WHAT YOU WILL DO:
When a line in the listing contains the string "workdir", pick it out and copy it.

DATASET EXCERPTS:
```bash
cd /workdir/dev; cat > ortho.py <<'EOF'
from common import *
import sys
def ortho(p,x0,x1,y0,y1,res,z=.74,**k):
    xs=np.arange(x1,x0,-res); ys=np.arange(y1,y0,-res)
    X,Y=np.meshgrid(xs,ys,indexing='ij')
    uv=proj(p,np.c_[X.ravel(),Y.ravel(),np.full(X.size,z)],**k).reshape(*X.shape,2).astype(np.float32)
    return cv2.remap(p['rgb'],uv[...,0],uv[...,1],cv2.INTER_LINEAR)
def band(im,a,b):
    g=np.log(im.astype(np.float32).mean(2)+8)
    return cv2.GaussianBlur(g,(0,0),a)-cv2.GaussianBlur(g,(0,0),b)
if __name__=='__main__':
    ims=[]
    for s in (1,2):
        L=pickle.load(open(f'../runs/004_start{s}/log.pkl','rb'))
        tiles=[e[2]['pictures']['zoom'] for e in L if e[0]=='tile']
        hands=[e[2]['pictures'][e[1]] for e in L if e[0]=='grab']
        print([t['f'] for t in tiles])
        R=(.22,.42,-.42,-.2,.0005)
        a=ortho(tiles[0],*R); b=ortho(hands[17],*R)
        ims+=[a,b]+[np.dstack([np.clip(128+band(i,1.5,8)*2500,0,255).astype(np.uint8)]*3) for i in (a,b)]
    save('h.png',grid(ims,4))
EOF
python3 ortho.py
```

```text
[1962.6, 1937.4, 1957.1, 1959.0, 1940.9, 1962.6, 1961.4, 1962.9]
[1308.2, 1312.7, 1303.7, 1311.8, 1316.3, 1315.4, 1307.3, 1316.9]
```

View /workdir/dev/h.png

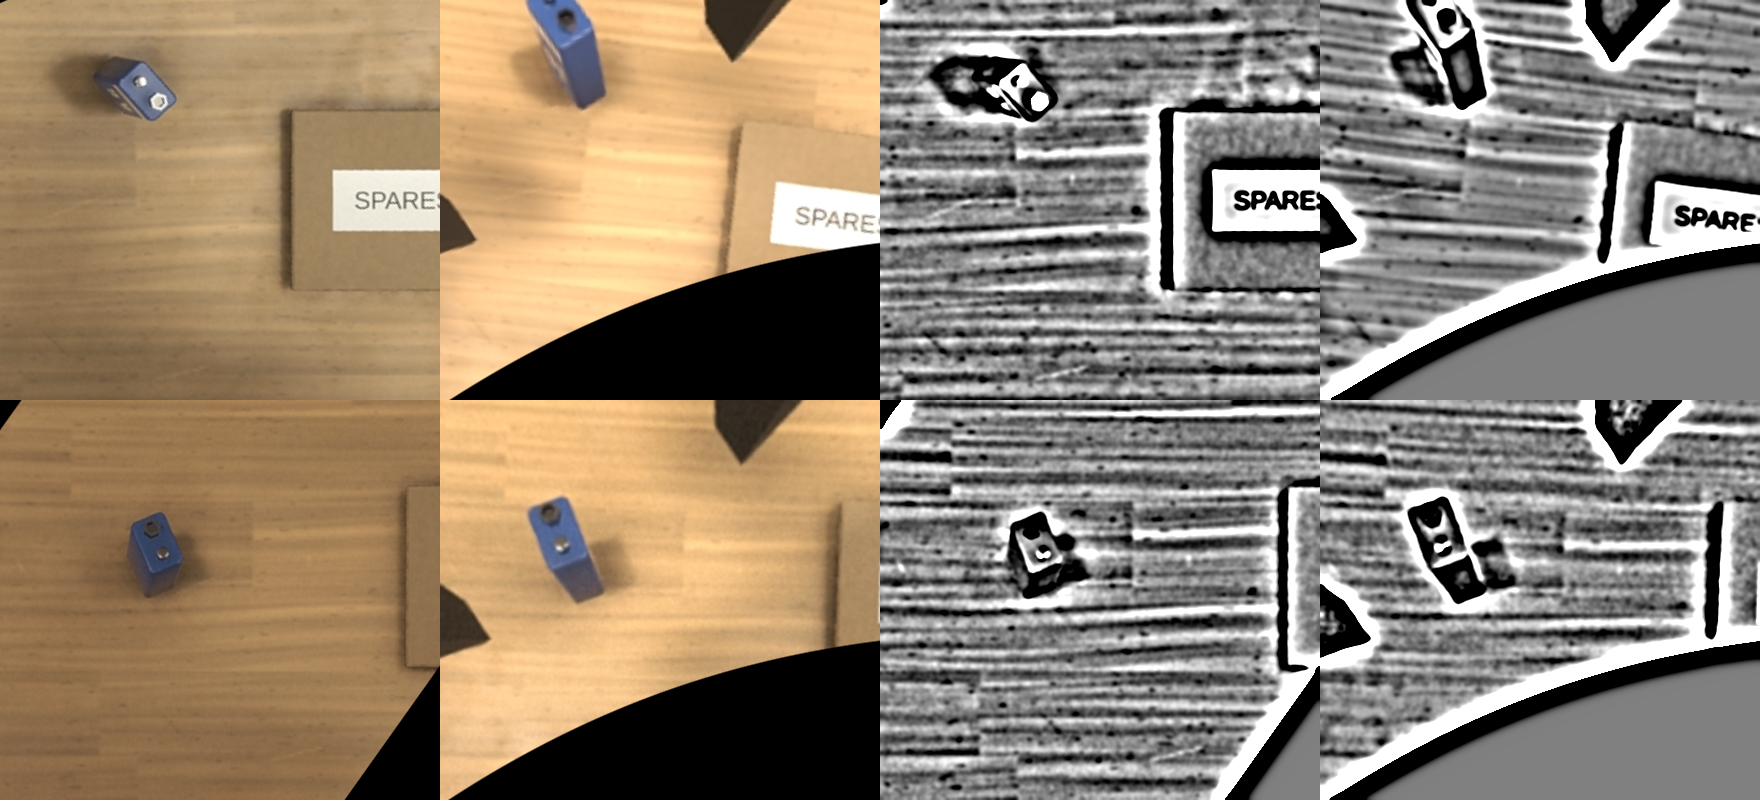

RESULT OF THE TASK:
cd /workdir/dev; cat > ortho.py <<'EOF'
View /workdir/dev/h.png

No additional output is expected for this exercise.